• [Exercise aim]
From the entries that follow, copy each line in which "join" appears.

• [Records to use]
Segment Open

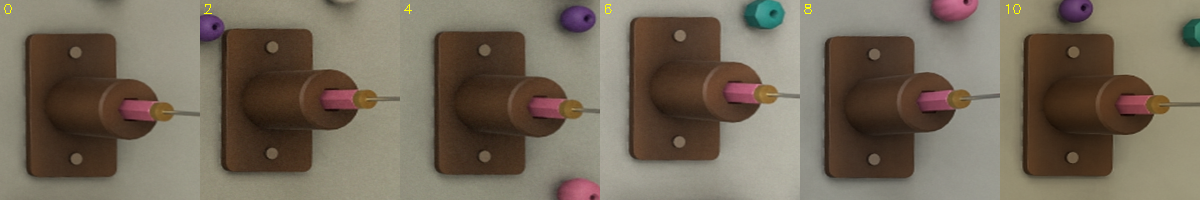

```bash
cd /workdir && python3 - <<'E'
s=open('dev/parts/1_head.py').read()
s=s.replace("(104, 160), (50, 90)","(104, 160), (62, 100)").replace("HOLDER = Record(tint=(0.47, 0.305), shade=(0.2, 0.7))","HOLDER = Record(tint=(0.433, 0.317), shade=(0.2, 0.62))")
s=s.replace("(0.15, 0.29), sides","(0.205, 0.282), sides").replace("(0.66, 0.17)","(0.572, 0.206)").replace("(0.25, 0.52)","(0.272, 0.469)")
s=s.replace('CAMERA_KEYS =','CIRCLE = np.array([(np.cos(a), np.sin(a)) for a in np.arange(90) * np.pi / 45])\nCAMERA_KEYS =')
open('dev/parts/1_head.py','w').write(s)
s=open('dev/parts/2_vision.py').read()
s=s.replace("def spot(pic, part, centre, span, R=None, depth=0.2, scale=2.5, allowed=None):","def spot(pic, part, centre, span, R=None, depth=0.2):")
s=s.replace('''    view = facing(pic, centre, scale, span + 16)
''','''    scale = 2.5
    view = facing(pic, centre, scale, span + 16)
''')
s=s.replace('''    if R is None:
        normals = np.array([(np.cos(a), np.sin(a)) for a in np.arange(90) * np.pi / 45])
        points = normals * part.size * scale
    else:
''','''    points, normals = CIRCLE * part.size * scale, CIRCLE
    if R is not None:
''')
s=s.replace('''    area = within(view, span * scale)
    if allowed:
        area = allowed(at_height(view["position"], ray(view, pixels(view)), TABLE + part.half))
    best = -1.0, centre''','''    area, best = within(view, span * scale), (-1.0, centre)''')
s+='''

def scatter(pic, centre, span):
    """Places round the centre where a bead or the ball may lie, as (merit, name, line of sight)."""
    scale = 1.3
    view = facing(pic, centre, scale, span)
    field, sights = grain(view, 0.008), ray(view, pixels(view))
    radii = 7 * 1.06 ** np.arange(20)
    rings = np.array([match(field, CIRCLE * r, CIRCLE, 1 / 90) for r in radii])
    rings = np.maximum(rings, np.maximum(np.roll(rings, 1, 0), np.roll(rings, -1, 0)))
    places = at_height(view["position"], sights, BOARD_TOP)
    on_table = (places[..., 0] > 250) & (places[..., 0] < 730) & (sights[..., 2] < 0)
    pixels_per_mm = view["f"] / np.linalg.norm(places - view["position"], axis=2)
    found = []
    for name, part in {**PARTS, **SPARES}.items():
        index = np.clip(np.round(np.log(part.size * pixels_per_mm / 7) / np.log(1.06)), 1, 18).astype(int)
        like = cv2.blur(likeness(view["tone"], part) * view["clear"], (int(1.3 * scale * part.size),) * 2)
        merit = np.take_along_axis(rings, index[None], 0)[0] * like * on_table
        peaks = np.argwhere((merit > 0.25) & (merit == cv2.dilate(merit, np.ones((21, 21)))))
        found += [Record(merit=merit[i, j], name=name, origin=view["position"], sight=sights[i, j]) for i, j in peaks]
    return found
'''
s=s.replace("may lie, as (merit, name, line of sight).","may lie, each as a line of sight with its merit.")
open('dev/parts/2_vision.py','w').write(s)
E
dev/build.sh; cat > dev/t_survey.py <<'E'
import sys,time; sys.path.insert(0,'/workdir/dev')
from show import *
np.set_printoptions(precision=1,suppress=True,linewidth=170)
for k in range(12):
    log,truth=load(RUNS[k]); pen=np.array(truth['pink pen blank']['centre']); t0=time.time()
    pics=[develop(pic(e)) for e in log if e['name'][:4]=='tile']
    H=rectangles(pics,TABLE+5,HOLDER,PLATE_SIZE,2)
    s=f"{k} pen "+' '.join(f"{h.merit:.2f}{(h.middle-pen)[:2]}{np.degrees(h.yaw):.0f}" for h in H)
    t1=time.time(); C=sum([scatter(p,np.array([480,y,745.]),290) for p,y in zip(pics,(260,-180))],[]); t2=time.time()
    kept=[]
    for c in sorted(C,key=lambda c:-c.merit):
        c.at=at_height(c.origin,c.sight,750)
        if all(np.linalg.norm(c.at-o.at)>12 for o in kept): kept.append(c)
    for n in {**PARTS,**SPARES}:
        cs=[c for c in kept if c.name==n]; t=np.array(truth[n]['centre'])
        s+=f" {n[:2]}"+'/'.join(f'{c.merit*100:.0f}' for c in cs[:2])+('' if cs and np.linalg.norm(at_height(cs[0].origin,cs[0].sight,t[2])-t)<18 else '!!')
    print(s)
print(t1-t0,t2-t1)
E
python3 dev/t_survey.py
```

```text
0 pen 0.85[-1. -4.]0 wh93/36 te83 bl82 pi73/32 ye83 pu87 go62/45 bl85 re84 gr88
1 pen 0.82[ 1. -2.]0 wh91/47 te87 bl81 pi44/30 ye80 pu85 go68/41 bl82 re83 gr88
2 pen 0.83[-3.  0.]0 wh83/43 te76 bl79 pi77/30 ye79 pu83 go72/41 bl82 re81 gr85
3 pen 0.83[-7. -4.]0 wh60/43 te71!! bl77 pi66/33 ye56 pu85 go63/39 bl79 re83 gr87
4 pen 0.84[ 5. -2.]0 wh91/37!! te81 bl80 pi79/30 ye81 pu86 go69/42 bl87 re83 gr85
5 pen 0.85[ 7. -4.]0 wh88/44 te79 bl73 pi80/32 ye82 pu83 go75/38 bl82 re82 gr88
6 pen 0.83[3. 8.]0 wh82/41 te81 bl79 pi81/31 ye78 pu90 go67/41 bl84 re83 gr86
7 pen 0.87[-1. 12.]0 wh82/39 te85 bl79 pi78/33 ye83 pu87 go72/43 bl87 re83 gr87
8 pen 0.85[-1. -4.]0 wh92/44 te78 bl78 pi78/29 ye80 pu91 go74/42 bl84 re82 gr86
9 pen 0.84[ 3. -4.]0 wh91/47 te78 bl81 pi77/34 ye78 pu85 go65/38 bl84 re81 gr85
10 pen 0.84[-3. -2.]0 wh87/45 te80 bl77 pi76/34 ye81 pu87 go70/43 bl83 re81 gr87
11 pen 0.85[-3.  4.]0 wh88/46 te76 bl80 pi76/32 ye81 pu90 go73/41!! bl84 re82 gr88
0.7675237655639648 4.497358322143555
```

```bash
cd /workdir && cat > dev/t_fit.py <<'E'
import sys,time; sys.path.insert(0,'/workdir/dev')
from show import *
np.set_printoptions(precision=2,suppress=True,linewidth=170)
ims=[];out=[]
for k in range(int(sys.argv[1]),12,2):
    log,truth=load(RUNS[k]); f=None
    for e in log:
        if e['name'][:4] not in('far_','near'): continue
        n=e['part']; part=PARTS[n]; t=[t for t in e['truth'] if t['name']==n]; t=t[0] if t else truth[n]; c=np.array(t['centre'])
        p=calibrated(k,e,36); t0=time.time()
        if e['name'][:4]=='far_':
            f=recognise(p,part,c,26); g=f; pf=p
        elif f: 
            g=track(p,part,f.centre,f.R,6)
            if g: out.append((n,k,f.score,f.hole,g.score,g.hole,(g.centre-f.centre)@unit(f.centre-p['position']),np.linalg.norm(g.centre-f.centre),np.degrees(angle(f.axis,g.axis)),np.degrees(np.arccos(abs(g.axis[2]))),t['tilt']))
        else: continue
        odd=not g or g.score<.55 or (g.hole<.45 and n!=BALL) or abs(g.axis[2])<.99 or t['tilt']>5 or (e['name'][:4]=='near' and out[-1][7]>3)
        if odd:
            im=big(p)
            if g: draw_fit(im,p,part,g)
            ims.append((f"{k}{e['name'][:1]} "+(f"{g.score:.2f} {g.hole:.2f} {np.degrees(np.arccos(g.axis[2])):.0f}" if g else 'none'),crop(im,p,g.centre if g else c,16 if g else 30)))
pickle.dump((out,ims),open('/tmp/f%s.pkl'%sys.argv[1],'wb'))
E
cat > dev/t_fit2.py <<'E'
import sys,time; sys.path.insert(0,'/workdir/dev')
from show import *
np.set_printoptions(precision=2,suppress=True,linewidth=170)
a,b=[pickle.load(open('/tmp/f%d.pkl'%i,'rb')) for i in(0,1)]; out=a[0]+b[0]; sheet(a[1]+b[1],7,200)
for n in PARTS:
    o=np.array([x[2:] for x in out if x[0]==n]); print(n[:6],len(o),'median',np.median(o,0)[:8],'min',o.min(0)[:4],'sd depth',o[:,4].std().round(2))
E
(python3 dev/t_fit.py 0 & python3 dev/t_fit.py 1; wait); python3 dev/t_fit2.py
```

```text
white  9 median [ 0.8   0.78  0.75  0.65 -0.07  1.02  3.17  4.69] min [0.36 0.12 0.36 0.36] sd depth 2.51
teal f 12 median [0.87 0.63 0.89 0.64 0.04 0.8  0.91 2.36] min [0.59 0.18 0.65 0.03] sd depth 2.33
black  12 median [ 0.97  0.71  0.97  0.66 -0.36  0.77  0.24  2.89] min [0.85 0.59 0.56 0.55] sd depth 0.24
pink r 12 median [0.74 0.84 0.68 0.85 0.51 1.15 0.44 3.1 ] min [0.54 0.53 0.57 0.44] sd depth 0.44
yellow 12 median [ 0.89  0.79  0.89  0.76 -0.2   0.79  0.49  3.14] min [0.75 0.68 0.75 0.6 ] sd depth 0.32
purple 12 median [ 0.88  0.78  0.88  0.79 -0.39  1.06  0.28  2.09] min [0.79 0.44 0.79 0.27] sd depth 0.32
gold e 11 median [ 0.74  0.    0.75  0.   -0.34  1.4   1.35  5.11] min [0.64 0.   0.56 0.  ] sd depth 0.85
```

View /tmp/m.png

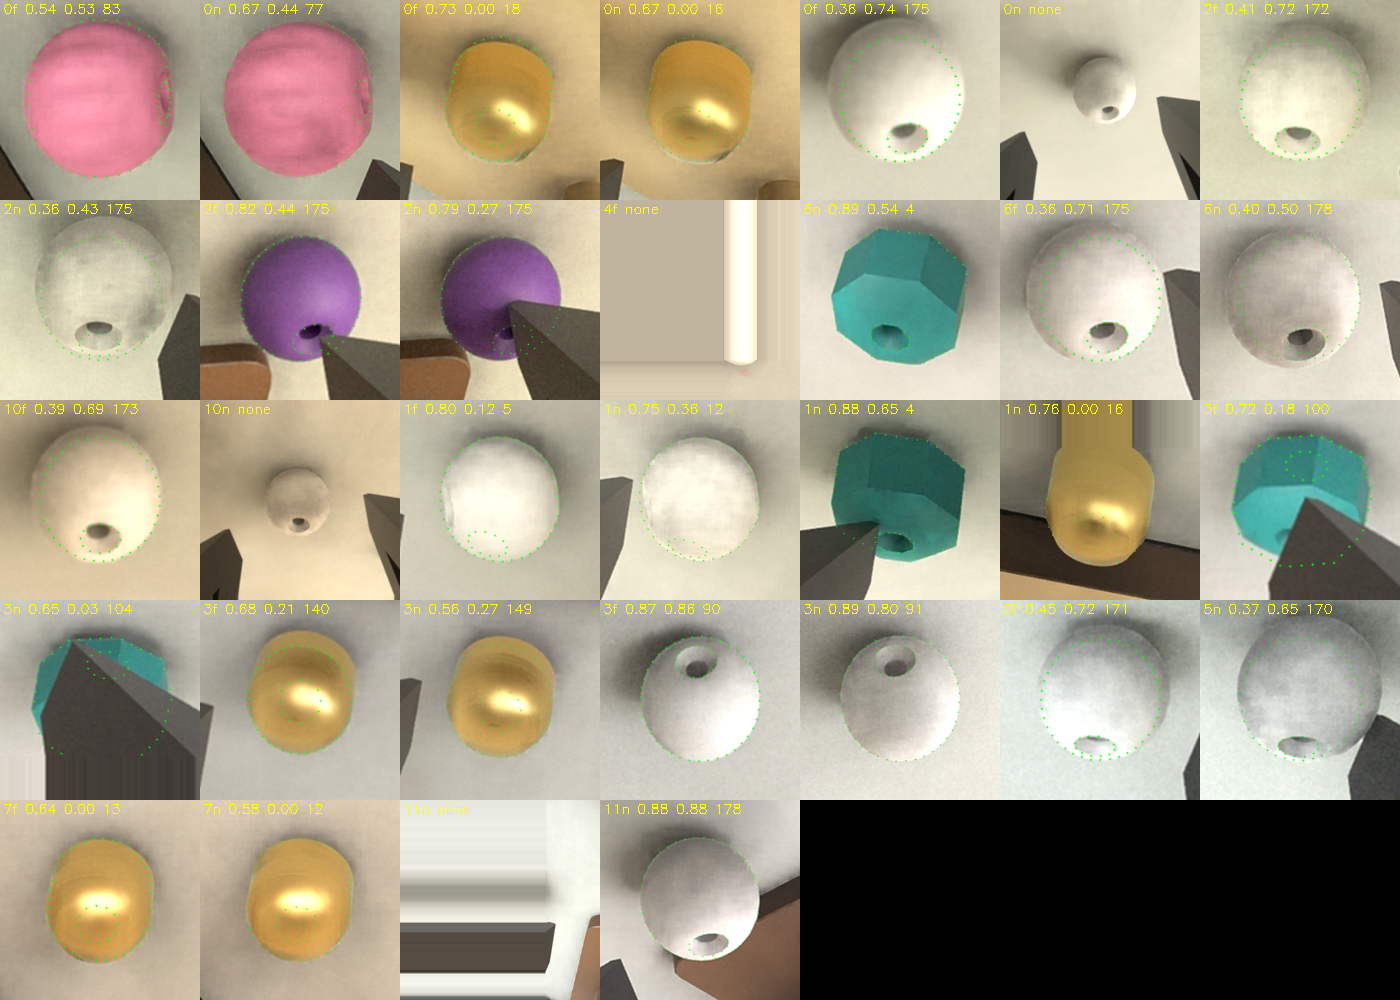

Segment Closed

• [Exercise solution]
    s=f"{k} pen "+' '.join(f"{h.merit:.2f}{(h.middle-pen)[:2]}{np.degrees(h.yaw):.0f}" for h in H)
        s+=f" {n[:2]}"+'/'.join(f'{c.merit*100:.0f}' for c in cs[:2])+('' if cs and np.linalg.norm(at_height(cs[0].origin,cs[0].sight,t[2])-t)<18 else '!!')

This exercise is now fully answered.